There’s also a short list of really hard questions that I
don’t like to think about. These questions are primarily focused on who I am,
and I am afraid that if I answer them I’ll be forced to make big changes that I
won’t enjoy. Also, I am afraid that I
might not be able to answer some of these questions, and the lack of an answer
would be worse than a life-changing answer. The questions are mental acid, so I
keep them quarantined in the back of my mind. I try to keep myself distracted
so that I won’t have the time to deal with them. Sometimes, when it’s late and
I feel a little guilty, depressed, and in need of a change, I might reach deep,
pull out one of the questions, and then spend a few minutes lightly contemplating
it. I usually have a sketch pad or a notebook to doodle on while I think about
these questions; it seems to help me put my thoughts in order.

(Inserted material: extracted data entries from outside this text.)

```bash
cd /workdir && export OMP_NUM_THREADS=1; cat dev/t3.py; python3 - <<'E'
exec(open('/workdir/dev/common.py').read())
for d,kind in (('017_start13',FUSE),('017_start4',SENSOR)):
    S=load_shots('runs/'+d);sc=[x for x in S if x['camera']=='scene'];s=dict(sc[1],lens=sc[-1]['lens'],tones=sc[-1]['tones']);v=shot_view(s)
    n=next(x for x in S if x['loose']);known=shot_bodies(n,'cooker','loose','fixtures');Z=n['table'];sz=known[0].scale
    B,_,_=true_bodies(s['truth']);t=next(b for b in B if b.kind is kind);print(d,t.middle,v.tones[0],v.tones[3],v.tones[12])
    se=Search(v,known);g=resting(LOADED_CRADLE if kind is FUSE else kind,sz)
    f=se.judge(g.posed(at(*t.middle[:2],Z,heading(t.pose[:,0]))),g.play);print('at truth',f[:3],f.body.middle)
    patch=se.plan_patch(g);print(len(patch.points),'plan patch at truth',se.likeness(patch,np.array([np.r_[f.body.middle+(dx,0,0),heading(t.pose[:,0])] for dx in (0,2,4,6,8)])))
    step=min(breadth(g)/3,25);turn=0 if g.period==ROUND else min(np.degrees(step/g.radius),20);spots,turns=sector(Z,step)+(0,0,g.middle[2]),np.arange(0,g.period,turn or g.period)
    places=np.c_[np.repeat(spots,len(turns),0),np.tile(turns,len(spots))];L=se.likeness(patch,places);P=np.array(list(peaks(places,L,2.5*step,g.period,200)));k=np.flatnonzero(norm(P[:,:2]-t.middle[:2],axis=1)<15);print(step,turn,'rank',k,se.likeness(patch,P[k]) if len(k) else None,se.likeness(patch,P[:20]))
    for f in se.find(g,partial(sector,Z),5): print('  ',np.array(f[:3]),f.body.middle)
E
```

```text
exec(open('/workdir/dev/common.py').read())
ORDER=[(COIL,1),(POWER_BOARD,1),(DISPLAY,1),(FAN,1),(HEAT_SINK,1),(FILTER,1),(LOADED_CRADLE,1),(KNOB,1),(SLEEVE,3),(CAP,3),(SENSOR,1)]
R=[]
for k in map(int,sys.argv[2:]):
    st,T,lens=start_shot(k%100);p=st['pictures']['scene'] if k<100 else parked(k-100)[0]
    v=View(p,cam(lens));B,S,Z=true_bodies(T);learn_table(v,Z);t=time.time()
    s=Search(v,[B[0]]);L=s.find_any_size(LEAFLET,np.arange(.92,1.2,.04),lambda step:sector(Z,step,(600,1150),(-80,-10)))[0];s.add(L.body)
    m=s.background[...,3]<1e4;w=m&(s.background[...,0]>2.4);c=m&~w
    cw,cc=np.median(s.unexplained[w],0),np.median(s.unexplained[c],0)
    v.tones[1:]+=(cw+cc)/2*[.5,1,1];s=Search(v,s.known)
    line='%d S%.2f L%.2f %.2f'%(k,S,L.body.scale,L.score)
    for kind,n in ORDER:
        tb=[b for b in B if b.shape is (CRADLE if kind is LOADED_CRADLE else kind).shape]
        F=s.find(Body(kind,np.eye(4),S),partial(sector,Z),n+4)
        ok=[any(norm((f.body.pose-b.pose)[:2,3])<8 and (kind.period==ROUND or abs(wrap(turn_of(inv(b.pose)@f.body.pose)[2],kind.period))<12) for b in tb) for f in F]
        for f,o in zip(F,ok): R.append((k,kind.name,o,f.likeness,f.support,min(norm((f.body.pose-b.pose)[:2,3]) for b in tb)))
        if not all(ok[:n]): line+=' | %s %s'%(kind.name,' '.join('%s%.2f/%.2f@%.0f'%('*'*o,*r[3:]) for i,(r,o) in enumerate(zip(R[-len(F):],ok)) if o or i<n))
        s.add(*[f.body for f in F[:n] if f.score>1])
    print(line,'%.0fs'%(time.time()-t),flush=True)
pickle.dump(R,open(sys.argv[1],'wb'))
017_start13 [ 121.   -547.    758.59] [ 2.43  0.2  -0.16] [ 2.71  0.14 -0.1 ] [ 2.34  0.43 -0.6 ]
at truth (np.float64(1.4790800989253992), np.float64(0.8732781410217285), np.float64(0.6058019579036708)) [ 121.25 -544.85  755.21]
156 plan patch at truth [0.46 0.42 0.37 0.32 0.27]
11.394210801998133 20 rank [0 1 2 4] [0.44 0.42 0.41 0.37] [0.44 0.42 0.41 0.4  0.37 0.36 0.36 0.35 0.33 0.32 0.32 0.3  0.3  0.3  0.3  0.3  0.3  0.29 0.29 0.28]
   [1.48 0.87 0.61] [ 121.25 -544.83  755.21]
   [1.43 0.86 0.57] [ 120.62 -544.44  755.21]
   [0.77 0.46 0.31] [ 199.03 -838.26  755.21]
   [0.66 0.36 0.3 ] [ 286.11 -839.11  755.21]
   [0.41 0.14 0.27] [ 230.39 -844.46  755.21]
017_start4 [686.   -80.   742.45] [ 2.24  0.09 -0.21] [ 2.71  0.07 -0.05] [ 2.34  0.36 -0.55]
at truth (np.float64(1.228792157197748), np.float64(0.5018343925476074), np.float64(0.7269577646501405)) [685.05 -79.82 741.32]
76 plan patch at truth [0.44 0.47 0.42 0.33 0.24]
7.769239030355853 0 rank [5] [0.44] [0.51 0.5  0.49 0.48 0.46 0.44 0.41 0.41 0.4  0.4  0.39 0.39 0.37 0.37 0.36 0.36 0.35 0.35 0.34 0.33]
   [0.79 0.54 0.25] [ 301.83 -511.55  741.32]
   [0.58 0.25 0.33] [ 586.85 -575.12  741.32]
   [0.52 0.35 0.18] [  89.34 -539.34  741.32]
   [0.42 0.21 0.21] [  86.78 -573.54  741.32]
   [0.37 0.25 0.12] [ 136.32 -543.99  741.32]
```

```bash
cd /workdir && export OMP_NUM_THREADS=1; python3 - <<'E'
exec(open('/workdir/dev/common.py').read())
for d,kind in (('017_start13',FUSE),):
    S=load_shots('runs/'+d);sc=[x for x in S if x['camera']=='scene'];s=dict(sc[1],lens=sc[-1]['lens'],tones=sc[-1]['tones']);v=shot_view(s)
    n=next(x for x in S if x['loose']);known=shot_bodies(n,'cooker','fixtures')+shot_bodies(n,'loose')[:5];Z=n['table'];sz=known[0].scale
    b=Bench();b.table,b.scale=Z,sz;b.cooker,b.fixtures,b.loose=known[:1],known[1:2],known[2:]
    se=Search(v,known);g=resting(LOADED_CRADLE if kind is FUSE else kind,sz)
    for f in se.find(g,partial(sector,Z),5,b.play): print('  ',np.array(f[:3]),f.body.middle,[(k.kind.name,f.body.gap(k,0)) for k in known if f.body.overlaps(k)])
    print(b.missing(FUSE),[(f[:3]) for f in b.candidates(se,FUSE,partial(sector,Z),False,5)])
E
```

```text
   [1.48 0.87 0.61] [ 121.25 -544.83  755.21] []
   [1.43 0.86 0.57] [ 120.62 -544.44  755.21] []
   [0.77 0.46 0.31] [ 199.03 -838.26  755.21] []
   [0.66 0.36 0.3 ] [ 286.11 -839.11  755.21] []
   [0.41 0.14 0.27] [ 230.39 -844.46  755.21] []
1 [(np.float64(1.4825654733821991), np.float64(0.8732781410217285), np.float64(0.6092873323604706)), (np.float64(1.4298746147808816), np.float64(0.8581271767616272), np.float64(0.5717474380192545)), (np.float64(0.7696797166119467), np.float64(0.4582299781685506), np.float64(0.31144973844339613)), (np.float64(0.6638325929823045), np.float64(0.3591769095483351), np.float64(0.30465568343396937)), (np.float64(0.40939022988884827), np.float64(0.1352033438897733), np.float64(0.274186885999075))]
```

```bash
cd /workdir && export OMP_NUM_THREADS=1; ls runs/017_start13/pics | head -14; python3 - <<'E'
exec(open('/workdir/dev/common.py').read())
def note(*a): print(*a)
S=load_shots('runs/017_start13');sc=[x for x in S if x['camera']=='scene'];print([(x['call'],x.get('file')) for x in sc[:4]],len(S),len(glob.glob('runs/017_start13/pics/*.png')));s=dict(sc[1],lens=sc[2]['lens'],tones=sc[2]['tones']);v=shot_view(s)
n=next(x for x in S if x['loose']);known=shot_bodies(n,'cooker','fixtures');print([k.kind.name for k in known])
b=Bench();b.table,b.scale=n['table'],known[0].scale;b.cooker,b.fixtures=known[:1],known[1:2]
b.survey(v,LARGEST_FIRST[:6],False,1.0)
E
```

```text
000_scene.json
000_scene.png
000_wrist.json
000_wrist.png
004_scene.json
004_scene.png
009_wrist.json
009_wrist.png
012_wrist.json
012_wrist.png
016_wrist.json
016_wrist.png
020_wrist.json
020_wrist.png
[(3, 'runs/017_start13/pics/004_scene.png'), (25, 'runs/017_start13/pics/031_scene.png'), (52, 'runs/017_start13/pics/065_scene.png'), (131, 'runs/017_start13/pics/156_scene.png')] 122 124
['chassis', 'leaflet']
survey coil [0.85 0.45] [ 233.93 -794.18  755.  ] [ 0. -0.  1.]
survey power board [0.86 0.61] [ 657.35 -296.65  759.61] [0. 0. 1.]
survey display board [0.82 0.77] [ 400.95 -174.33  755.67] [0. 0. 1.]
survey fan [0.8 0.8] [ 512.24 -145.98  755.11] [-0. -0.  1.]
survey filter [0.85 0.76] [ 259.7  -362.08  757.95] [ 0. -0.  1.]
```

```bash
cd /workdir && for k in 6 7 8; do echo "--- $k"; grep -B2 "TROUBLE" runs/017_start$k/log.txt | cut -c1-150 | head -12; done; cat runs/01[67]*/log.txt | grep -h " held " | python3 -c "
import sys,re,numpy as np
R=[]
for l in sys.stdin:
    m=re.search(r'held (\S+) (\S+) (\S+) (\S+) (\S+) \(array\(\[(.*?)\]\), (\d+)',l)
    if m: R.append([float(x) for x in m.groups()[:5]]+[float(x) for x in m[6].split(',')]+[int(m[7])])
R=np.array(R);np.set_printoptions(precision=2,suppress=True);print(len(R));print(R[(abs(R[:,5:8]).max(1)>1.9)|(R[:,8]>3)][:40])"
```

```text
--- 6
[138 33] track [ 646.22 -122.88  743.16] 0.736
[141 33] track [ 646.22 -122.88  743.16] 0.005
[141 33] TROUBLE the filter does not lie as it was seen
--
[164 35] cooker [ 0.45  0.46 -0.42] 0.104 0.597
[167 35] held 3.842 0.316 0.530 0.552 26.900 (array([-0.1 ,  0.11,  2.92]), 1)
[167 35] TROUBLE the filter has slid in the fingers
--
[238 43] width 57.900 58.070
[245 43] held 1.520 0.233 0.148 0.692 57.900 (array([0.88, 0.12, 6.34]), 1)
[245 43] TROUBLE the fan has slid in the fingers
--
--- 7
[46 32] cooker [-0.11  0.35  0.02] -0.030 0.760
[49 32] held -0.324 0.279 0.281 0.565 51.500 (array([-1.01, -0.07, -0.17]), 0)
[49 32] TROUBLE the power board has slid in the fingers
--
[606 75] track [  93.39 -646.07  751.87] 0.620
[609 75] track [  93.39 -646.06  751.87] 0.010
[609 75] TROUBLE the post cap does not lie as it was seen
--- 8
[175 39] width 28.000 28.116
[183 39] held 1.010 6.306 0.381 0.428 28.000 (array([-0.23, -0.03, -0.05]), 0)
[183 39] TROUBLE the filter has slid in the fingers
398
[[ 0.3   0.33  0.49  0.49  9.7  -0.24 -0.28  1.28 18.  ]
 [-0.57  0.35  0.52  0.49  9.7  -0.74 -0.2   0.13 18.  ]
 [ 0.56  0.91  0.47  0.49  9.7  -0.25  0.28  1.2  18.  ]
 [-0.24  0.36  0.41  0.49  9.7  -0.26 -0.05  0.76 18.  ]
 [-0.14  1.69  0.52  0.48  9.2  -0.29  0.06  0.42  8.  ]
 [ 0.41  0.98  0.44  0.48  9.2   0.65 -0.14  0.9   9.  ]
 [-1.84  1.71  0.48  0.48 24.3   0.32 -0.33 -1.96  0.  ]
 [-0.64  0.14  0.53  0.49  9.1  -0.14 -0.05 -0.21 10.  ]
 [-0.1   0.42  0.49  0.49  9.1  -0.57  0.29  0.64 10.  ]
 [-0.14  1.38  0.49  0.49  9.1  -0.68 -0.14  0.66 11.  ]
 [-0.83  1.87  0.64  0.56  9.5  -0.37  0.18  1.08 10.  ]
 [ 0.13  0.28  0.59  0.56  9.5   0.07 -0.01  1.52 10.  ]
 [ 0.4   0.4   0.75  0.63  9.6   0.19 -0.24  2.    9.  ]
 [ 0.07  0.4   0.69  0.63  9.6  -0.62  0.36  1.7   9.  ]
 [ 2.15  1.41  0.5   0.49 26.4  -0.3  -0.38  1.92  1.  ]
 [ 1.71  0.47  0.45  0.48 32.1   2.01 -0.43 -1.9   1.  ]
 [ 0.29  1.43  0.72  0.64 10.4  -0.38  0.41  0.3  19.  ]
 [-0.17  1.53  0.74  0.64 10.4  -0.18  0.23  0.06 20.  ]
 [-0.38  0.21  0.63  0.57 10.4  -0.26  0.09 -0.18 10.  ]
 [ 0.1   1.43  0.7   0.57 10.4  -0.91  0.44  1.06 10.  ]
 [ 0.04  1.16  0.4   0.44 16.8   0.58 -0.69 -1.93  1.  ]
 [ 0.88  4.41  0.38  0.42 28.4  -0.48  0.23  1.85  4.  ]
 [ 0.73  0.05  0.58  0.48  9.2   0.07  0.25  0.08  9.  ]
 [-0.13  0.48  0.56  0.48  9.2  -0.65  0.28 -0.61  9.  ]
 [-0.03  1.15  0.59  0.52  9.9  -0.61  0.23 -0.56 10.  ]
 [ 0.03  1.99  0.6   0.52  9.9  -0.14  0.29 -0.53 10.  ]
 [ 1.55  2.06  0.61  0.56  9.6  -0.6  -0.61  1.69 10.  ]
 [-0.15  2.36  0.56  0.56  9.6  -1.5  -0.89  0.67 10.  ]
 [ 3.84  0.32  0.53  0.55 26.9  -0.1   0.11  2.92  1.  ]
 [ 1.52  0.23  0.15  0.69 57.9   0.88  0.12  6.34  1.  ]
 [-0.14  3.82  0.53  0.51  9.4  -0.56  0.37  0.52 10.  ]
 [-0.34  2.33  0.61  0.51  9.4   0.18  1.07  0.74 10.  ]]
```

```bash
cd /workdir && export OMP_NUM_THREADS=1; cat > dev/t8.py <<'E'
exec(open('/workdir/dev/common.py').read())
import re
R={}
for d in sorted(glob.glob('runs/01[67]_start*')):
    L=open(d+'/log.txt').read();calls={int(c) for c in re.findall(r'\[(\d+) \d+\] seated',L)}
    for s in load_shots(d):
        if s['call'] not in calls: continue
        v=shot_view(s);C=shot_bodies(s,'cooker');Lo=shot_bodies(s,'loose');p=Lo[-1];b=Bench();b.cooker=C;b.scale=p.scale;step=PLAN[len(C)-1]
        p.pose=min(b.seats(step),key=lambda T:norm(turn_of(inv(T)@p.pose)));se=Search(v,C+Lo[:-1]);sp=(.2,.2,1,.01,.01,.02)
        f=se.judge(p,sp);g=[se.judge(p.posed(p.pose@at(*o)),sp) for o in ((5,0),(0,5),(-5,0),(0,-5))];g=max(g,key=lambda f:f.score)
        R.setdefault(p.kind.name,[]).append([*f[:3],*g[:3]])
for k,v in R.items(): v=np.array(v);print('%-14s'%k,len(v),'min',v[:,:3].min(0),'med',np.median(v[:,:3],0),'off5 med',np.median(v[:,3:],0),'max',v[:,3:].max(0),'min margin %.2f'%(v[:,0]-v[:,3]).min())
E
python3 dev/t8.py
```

Over this break from teaching I’ve been filled with a
desire to change, to reinvent myself. I think if I am able to deal with these
questions I’ll be a different person. I’m a writer at heart, and I think I’m
going to type out most of what I think rather than write and doodle.
In
the past two weeks all of the questions I have locked away have been brought up
in one-on-one conversations (face-to-face, over Skype, through email, and on
the phone) with friends, fellow teachers and family. I know that other people
are struggling with these questions as well. Most of these questions are
personal, (and I guarantee that my answers will be personal) but three years of
teaching in China
has managed to completely remove my sense of shame and privacy. Now that I have explained what I am going to do, it’s
time for the disclaimer. With one or two exceptions, this blog has been about
sharing “China
war stories” with my friends and family back home. Now, it’ll still be about
that, but I’ll be adding the occasional personal growth post. Before I tried to
keep this blog like marshmallow fluff, but I’m going to forgo that rule
starting now. It could get messy and dark and depressing in here; please don’t
freak out. I’ll post the first Q&A tomorrow.